Table 5 presents summary statistics of independent variables of regression. This table presents the variables' cross-sectional statistics such as average, median and standard deviation. Panels A, B and C show statistics over the full sample period, during the pre-crisis and during the crisis period.

In Panel A of Table 5, the averages of CumRet[0, 7] and CumRet[0, 30] are positive, at 0.92 and 0.34%, respectively. The average N-INV is 0.23, which means that our sample includes many more investment grade firms than noninvestment grade firms.

Compared with Panel B, the firms in Panel C exhibit greater cumulative abnormal stock returns over the short-term horizon, lower cumulative abnormal stock returns over the mid-term horizon, greater leverage ratio, lower risk to bondholders and higher CDS liquidity. These summary statistics indicate that firms repurchased during the crisis period may have somewhat different characteristics from those repurchased during the normal period.

3.3.2 Regression results for two-week abnormal CDS spread changes

Table 6 presents cross-sectional regression results of two-week abnormal CDS spread changes. To control for possible time-fixed effects, we include year dummy variables. Panel A to C presents the cross-sectional regression coefficients and p-values (parenthesis) of two-week abnormal CDS spread changes on cumulative abnormal stock returns and additional variables related to repurchasing the firm's characteristics.
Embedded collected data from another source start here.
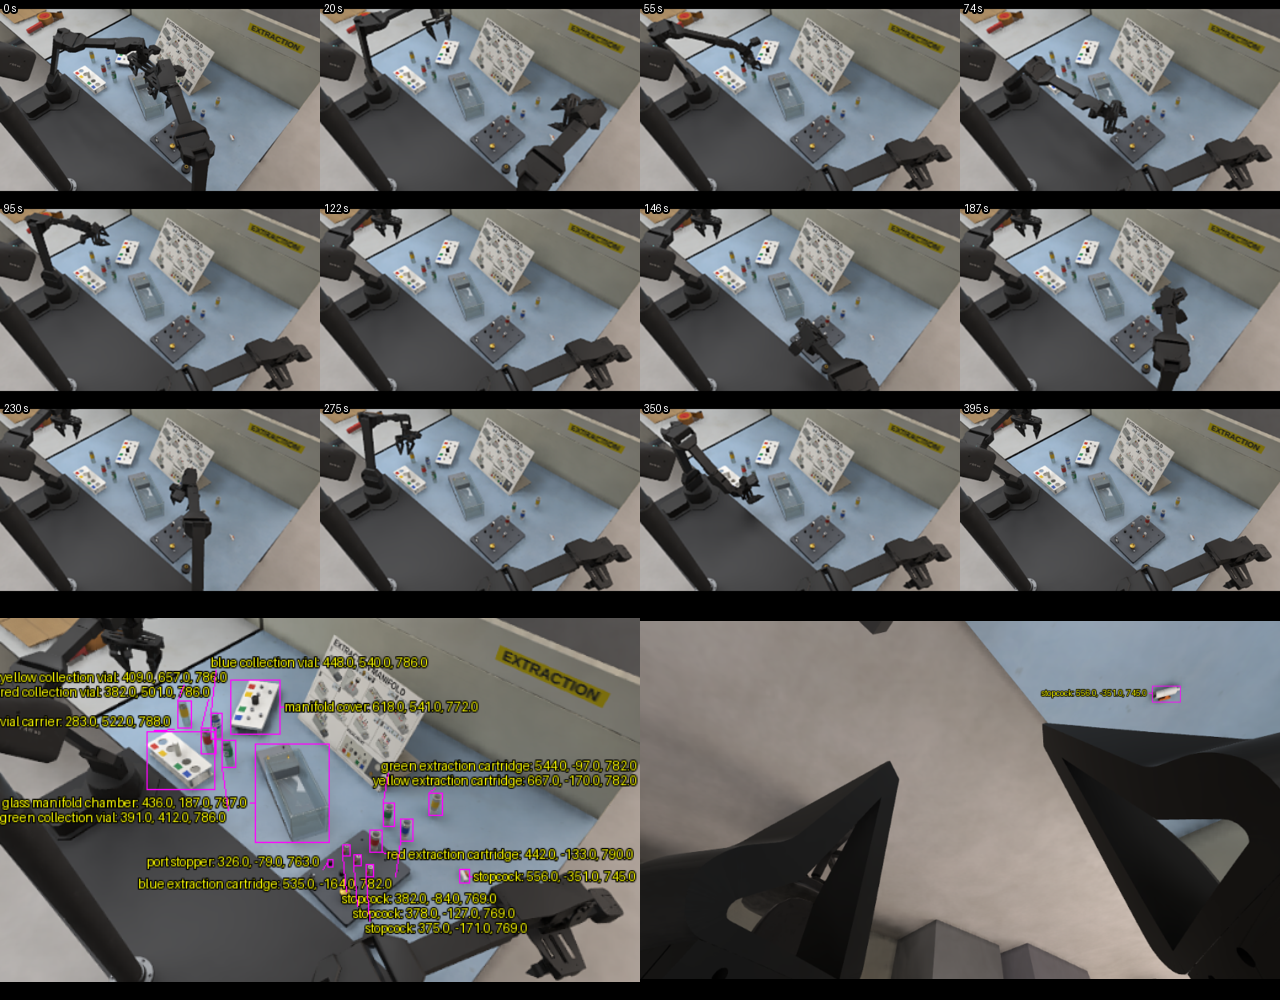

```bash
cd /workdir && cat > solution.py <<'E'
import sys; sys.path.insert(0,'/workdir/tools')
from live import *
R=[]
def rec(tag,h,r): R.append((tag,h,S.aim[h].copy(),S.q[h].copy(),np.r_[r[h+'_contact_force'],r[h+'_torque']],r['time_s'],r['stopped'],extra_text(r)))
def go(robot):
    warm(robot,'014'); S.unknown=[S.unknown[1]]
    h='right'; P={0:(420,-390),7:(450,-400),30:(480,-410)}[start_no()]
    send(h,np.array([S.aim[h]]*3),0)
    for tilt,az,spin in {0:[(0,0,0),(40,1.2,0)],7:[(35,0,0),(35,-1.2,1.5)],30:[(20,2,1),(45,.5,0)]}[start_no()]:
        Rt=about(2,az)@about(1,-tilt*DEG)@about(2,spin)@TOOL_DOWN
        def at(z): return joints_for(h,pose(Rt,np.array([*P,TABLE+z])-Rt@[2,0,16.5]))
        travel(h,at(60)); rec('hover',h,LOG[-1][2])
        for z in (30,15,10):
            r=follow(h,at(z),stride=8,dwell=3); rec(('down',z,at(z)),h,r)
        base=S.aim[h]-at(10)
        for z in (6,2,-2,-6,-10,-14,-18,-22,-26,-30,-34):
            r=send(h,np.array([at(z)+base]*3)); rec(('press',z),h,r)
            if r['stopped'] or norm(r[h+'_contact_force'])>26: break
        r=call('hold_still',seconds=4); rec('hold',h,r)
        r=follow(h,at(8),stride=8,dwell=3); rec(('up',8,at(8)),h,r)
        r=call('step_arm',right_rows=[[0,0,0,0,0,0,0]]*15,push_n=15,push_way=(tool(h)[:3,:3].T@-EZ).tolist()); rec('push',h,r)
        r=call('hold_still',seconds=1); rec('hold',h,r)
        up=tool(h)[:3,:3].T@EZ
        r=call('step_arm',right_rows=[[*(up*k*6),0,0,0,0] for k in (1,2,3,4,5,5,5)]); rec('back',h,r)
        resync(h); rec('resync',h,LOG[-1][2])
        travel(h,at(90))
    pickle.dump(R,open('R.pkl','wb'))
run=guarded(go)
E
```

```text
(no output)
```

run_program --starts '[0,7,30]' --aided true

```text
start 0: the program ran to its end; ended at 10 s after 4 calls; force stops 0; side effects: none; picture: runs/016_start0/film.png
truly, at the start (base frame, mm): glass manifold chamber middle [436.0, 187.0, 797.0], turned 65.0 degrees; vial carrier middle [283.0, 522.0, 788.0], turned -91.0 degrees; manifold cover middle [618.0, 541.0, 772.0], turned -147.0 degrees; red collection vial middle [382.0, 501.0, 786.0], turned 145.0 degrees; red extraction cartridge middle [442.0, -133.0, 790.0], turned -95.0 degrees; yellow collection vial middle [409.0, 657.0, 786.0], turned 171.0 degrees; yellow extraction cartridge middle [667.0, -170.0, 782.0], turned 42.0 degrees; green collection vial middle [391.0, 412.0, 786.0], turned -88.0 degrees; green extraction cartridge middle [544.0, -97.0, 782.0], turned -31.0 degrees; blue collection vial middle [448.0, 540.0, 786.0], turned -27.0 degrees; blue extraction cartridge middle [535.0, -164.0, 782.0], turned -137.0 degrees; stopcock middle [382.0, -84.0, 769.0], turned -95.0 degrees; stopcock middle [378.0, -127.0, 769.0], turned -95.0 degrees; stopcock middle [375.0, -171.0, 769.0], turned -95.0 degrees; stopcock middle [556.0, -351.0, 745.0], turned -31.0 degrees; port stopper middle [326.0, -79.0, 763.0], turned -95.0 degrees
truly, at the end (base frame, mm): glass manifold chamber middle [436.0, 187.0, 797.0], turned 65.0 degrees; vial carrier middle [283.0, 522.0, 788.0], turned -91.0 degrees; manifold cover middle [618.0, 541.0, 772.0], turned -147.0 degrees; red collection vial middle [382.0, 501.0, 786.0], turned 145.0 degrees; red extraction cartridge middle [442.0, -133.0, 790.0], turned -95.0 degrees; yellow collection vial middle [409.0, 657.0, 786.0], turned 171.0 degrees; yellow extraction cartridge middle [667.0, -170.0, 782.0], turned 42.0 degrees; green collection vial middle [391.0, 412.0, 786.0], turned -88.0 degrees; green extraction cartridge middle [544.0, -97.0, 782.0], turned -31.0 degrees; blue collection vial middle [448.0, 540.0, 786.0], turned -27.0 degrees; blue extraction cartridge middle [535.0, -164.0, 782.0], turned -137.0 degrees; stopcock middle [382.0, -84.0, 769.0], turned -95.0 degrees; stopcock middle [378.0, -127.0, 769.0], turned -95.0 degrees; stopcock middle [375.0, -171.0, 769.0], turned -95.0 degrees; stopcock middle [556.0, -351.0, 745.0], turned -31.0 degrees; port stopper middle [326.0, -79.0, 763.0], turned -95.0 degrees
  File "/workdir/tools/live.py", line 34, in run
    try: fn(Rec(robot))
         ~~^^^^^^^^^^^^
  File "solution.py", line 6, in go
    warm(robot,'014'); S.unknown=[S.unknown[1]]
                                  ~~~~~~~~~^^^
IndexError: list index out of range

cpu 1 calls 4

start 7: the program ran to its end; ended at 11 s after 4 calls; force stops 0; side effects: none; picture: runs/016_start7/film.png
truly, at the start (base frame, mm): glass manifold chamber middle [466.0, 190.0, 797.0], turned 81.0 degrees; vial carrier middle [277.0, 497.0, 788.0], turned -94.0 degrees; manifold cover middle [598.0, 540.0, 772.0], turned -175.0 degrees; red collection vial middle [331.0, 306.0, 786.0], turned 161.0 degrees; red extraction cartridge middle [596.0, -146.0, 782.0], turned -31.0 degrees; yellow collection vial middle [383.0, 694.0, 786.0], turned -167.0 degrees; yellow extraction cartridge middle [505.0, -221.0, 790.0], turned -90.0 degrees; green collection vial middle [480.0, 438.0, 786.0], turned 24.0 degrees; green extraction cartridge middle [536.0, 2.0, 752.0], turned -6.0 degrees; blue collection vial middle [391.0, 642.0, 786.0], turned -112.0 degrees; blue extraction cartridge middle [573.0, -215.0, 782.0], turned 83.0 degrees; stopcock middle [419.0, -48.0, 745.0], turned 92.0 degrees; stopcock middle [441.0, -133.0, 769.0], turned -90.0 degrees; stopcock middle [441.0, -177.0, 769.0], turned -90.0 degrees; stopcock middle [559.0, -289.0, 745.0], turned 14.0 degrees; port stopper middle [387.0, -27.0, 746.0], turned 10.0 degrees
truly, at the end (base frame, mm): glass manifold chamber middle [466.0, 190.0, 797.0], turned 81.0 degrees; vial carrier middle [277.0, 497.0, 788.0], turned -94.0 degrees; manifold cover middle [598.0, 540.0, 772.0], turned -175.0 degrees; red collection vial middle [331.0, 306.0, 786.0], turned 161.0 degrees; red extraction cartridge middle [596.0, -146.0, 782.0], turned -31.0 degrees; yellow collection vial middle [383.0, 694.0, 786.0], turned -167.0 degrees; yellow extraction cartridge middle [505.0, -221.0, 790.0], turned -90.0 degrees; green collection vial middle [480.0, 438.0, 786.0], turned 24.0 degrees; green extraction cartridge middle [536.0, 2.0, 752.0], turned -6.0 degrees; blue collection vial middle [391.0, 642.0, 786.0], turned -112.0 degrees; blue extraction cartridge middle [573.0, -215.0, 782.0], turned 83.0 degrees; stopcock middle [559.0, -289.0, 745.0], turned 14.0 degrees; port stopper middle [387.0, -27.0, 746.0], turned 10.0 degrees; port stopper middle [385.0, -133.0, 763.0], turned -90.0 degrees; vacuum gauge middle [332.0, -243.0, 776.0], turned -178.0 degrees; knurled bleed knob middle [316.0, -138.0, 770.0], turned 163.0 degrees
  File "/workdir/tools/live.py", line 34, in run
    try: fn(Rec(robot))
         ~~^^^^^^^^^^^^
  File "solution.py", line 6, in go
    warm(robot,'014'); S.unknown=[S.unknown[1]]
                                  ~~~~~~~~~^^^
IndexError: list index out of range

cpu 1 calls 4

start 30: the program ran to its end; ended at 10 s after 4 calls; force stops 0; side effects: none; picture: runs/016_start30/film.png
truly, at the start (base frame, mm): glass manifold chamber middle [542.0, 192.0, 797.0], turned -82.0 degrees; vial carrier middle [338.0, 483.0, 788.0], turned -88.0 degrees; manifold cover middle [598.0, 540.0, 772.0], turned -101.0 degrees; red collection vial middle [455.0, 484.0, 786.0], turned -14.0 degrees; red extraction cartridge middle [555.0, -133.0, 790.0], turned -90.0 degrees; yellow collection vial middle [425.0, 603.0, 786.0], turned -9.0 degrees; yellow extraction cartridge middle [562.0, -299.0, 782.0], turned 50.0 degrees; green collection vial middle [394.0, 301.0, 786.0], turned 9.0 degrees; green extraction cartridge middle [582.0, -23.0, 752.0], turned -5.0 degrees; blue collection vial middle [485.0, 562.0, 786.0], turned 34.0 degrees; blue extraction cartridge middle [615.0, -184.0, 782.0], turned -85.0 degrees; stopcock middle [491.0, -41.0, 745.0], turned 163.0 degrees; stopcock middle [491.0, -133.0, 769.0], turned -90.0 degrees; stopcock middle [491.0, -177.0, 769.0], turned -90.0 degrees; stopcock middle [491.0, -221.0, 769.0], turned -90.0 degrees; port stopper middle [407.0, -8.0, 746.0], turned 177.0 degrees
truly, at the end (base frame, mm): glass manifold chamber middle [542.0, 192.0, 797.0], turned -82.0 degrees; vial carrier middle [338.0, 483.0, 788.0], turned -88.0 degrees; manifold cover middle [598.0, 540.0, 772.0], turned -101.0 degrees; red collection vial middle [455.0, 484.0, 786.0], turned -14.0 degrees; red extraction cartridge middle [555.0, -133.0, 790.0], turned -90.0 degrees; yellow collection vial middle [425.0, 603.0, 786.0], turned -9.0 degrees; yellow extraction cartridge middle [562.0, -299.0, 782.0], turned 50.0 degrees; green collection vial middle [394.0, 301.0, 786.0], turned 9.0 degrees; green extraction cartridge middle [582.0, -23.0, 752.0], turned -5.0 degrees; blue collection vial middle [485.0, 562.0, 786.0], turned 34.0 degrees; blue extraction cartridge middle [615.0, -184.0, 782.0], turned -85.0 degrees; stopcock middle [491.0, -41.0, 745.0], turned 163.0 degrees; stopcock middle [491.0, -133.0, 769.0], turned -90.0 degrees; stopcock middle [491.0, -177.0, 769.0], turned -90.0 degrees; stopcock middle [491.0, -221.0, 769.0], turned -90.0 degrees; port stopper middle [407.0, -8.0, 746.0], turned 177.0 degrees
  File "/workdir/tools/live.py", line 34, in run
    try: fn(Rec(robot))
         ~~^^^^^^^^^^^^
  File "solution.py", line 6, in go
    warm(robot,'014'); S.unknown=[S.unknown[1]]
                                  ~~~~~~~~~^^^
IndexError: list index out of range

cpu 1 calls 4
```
Panels A, B and C show the results over the full sample period, pre-crisis, and crisis period, respectively. Regression model 1 is the results for all sample firms, model 2 is for firms with high repurchase ratios and model 3 is for firms with low repurchase ratios.

In Panel A of Table 6, the cumulative abnormal stock return coefficients are not statistically significant across all models. However, the cumulative abnormal stock returns coefficient is positive and marginally significant in model 1 in Panel B. This result suggests that bondholders' wealth may transfer to stockholders over a short-term horizon during the normal period.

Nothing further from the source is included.